7
votes

I would like to devote a single route of my EmberJS app to being a multi-step form. This is the only time I want my URL to remain unchanged, so location: 'none' is not an option (as far as I can tell). I have controllers at other routes that are tightly integrated with the URL as they should be.

But at this single, unchanging URL I would like to accomplish the following:

  1. User answers some questions.
  2. User clicks a button and old questions are replaced with new questions.
  3. Rinse and repeat until the last "page" where all the data is finally .save()-ed on submit.

The way handlebars works is really throwing me for a loop on this.

I have been pouring over the documentation, but can't really find an example. I have a feeling that it is a case where I just don't know what I don't know yet. So if someone could point me in the right direction, hopefully that's all I'd need.

2

2 Answers

12
votes

You could achieve this with some actions, and some values that defines the state of the form.

Your controller could have some states properties like the following.

// Step one is default.
stepOne: true,
stepTwo: false,
stepThree: false,

How you want to transition from step to step, is a matter of use case, but you would end of changing the step properties, like so.

actions: {
  toStepTwo: function() {
    this.set('stepOne', false)
    this.set('stepOne', true) 
  },
  // But you could put this with some other functionality, say when the user answer a question.
  answerQuestion: function() {
    // Run some question code.
    // Go to next step. 
    this.set('stepOne', false)
    this.set('stepOne', true) 
  },
}

In your template you can just encapsulate your content using the if helper.

{{#if stepOne}}
  Step one
{{/if}
{{#if stepTwo}}
  This is step two
{{/if}}

So the reason for create 3 step properties here, instead of

currentStep: 1,

Is for the sake of handlebars, currently you can't match a current step like so.

{{#if currentStep == 1}}

Well unless you create a handlebars block helper.

26
votes

I started with MartinElvar's excellent answer, but wound up in a different place since I needed to validate a form on each page of the wizard. By making each page of the wizard it's own component, you can easily constrain the validation of each page.

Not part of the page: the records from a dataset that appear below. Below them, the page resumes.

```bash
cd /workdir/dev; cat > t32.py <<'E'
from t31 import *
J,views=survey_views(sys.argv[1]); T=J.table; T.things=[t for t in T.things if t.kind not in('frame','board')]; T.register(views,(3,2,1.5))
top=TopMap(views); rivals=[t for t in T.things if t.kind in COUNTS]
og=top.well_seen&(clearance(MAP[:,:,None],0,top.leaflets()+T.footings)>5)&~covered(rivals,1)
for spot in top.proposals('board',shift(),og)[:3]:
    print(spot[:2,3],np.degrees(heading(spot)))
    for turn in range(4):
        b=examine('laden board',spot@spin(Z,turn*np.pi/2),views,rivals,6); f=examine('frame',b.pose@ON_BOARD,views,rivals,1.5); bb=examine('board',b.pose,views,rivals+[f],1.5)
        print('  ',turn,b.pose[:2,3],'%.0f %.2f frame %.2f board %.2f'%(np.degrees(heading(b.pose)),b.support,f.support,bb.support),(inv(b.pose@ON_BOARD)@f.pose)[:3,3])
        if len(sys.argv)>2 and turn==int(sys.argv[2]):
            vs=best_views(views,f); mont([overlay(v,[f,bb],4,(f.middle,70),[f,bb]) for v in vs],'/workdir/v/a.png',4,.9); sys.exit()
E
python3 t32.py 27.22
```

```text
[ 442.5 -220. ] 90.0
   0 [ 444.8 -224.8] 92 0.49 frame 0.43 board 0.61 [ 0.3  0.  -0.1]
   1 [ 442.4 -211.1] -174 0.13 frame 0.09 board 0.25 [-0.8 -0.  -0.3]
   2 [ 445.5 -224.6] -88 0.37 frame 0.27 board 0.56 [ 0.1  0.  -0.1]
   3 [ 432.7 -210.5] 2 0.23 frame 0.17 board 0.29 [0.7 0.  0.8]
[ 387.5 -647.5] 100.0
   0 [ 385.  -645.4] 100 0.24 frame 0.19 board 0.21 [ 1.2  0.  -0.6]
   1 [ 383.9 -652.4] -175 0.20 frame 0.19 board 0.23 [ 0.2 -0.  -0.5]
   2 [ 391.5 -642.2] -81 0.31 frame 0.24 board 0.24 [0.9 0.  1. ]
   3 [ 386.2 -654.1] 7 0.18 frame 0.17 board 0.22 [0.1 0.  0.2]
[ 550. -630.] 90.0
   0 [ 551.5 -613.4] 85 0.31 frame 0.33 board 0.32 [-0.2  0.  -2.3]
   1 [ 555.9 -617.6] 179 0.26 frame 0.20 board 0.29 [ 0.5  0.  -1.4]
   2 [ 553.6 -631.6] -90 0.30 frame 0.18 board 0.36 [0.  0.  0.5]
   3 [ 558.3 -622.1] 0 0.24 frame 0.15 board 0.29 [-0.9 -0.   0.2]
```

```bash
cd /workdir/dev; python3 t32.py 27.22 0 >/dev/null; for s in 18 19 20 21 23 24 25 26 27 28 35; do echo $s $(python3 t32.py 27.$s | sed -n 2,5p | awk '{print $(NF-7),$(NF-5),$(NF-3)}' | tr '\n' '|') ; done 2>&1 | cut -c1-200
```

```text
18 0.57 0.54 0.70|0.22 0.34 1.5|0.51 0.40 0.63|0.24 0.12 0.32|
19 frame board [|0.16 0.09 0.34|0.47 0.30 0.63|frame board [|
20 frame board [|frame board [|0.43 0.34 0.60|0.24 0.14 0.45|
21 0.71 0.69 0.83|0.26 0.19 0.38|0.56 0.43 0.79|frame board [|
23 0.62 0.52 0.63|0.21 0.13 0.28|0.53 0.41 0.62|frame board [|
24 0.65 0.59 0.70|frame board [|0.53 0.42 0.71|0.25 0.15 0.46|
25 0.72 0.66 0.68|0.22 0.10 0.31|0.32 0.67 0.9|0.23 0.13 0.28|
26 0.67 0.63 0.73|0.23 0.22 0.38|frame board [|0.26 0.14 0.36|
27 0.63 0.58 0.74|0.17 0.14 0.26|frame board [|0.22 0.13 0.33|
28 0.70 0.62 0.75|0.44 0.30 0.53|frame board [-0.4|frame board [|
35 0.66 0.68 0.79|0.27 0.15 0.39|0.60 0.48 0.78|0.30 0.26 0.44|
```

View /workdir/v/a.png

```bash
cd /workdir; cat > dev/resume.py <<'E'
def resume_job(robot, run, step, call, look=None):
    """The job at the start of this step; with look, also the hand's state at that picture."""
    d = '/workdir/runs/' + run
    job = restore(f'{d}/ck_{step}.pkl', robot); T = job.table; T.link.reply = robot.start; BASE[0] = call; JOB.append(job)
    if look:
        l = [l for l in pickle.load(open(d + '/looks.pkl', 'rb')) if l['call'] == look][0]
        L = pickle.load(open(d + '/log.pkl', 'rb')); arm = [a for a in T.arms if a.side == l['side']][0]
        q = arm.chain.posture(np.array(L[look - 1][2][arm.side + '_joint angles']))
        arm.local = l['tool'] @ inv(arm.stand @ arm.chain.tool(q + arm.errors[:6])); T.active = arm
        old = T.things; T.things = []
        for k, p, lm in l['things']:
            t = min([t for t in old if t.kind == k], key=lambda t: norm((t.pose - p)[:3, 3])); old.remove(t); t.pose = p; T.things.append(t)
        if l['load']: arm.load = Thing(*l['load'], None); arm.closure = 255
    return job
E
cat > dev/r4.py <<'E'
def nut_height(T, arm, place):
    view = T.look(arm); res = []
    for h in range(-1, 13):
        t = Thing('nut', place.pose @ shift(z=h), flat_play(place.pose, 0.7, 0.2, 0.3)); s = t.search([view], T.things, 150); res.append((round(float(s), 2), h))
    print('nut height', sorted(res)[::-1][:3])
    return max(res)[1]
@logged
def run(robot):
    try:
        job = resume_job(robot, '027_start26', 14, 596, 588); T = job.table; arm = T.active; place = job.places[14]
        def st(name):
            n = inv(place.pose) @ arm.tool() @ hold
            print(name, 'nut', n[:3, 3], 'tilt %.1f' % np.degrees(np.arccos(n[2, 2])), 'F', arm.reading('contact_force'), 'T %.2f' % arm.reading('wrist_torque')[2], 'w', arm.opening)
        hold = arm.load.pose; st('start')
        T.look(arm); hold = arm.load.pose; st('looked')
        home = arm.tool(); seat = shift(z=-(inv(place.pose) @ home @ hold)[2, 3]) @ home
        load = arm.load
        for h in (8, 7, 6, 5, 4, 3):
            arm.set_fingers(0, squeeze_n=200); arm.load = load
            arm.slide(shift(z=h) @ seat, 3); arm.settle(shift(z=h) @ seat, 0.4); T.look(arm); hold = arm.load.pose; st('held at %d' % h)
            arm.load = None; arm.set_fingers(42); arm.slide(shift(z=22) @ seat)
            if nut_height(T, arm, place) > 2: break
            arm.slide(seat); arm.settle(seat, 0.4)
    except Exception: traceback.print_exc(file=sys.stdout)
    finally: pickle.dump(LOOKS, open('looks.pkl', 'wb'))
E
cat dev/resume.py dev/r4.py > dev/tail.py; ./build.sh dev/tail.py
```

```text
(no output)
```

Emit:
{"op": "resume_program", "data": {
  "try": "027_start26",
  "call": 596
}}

Start with a list of steps on your controller:

// app/controllers/wizard.js
export default Ember.Controller.extend({
  steps: ['stepOne', 'stepTwo', 'stepThree'],
  currentStep: undefined
});

Then make sure that whenever your controller is entered, bounce the user to the first step:

// app/routes/wizard.js
export default Ember.Route.extend({
  setupController (controller, model) {
    controller.set('currentStep', controller.get('steps').get('firstObject');
    this._super(controller, model);
  }
});

Now you can go back to the controller and add some more generic next/back/cancel steps:

// app/controller/wizard.js
export default Ember.Controller.extend({
  steps: ['step-one', 'step-two', 'step-three'],
  currentStep: undefined,

  actions: {
    next () {
      let steps = this.get('steps'),
        index = steps.indexOf(this.get('currentStep'));

      this.set('currentStep', steps[index + 1]);
    },

    back () {
      let steps = this.get('steps'),
        index = steps.indexOf(this.get('currentStep'));

      this.set('currentStep', steps.get(index - 1));
    },

    cancel () {
      this.transitionToRoute('somewhere-else');
    },

    finish () {
      this.transitionToRoute('wizard-finished');
    }
  }
});

Now define a component for page of your wizard. The trick here is to define each component with the same name as each step listed in the controller. (This allows us to use a component helper later on.) This part is what allows you to perform form validation on each page of the wizard. For example, using ember-cli-simple-validation:

// app/components/step-one.js
import {ValidationMixin, validate} from 'ember-cli-simple-validation/mixins/validate';
export default Ember.Component.extend(ValidationMixin, {
  ...
  thingValidation: validate('model.thing'),
  actions: {
    next () {
      this.set('submitted', true);
      if (this.get('valid')) {
        this.sendAction('next');
      }
    },

    cancel () {
      this.sendAction('cancel');
    }
  }
});

And finally, the route's template becomes straight forward:

// app/templates/wizard.hbs
{{component currentStep model=model 
  next="next" back="back" cancel="cancel" finish="finish"}}

Each component gets a reference to the controller's model and adds the required data at step. This approach has turned out to be pretty flexible for me: it allows you to do whatever crazy things are necessary at each stage of the wizard (such as interacting with a piece of hardware and waiting for it to respond).